Conjugated polyimide-coated carbon nanofiber aerogels in a redox electrolyte for binder-free supercapacitors

Abstract

Boosting the energy density of supercapacitors without sacrificing power density and lifespan, requires ingenious electrode materials outfitting both sufficient assessable surface area and fast electrochemical reaction kinetics. Herein, hierarchically porous core-sheath nanoarchitecture was elaborately designed, via a robust support-coating strategy using a cellulose-derived porous carbon aerogel as the conductive 3D skeleton to support a uniform coating of conjugated polyimide.
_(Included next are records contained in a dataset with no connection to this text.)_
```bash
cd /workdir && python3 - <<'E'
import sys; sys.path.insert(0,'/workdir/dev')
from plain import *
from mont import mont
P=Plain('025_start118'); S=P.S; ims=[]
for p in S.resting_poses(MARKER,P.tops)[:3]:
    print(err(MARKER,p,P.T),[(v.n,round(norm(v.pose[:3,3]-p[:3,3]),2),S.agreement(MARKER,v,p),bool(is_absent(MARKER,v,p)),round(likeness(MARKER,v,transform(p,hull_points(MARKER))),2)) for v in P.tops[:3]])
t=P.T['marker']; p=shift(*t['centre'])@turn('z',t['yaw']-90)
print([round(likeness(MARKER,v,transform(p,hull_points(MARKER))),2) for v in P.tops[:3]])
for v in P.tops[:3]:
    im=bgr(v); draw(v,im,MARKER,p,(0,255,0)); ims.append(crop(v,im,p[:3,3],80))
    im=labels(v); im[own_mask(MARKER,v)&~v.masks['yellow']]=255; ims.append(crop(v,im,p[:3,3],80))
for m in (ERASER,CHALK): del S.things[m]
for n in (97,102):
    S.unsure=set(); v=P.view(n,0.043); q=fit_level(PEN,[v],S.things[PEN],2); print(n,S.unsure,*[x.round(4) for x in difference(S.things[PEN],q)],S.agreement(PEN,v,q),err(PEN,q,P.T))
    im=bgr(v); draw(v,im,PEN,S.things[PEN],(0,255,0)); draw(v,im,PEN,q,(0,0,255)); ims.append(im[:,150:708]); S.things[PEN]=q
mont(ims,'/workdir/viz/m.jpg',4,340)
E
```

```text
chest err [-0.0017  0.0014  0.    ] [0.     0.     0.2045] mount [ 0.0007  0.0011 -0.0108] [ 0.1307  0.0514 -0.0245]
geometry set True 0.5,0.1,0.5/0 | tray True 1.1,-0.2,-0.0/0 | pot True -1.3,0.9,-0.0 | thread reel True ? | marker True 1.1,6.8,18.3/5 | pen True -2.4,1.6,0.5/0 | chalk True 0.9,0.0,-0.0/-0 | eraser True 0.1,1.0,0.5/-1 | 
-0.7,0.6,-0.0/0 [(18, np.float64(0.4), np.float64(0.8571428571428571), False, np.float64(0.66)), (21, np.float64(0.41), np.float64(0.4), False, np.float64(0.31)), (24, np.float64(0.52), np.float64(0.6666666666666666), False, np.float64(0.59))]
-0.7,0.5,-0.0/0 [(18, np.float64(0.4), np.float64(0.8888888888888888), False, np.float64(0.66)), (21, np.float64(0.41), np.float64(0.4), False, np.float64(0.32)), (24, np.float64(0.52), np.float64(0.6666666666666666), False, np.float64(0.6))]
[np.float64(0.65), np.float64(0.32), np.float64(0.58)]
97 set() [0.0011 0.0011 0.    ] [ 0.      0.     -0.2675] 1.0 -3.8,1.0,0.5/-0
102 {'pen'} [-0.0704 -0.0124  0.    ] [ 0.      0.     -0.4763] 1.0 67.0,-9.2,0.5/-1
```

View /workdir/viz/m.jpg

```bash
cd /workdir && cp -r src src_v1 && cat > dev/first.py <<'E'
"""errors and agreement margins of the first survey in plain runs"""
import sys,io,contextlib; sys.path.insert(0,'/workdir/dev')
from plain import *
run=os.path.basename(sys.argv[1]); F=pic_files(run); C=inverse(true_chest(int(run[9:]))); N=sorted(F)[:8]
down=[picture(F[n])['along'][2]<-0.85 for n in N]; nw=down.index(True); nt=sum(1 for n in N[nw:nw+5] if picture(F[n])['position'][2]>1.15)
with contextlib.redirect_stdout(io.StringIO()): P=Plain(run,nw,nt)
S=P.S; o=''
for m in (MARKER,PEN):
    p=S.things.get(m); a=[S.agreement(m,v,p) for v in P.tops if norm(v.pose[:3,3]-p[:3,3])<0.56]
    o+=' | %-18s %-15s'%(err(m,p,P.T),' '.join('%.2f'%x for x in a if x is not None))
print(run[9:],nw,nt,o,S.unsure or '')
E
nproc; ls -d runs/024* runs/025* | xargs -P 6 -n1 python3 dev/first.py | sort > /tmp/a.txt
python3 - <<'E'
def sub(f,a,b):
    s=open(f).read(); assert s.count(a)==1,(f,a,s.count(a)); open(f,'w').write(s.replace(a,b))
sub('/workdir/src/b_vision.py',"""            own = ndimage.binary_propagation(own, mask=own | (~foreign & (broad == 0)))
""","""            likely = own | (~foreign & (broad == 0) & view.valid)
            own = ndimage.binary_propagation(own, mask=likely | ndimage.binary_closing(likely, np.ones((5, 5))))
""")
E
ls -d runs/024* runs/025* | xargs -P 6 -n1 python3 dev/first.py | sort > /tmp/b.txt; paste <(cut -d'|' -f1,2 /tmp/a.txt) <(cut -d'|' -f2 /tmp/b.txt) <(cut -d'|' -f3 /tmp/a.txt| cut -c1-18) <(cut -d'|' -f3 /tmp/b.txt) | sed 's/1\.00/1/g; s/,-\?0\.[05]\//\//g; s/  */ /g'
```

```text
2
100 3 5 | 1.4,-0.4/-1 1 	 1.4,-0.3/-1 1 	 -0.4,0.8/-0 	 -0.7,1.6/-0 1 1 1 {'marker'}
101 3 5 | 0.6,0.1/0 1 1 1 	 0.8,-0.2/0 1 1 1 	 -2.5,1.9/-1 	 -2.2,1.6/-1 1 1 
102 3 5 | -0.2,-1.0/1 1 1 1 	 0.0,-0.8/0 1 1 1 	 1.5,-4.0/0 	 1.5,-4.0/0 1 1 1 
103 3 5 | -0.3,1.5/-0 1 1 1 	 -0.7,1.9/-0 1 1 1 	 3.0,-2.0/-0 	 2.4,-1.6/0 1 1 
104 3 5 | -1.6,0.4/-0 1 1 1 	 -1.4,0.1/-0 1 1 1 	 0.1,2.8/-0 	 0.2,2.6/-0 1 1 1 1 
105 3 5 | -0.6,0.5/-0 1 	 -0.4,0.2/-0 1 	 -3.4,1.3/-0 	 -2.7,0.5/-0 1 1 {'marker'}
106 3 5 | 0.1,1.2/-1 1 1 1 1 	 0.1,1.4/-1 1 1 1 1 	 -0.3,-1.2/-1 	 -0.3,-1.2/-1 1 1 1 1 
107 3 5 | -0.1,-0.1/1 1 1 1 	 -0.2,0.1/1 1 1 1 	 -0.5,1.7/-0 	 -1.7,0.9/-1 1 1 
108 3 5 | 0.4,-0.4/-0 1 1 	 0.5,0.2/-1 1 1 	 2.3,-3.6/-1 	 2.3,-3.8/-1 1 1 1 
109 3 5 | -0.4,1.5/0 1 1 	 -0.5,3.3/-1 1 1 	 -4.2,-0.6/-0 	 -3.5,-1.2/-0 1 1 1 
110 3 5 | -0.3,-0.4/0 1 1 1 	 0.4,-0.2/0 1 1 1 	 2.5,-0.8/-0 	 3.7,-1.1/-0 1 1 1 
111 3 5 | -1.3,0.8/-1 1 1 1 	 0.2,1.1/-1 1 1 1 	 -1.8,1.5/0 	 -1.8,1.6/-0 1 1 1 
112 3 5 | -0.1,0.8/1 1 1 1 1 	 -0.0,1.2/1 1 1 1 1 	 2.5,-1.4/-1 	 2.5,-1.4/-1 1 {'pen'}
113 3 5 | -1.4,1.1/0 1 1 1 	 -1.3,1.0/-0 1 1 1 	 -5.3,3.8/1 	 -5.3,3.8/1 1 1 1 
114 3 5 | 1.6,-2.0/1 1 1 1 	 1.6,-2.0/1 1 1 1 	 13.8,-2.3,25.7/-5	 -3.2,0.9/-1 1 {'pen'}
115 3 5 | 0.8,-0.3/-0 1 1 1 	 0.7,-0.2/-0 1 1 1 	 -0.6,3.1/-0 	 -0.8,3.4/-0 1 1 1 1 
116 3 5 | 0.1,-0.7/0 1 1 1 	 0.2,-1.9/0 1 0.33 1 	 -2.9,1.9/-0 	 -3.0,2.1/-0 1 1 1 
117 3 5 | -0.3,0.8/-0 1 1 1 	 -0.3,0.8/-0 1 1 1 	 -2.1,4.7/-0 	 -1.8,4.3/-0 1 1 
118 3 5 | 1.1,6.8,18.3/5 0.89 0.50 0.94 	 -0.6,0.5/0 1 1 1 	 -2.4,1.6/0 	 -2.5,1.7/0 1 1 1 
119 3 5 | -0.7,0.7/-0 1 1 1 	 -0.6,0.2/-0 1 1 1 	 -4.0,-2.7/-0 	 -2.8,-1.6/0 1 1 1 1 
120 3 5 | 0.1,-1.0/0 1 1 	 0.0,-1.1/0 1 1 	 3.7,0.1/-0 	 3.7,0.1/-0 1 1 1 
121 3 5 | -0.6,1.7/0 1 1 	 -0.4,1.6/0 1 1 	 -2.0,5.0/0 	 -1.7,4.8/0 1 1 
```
The inner carbon aerogel skeleton ensures a fast electron transfer and the outer conjugated polyimide layer affords abundant micropores and sufficient active sites, hence enriching the charge storage in such a porous core-sheath nanoarchitecture. The as-designed electrode was then applied to a redox electrolyte-assisted supercapacitor (RESC) with the KI-doped H2SO4 redox electrolyte. Due to the redox electrolyte further expediting the electrochemical reaction kinetics, the as-fabricated RESC delivers an ultrahigh electrode specific capacitance of 1139F g−1 at 5 A g−1, high energy density of 94 Wh kg−1 at a well-maintained power density, and long-term capability with 90% capacitance retention after 10,000 cycles at 100 A g−1. The successful construction of high-performance electrode materials and RESC in this work opens a new insight into the development of the state-of-the-art energy storage systems.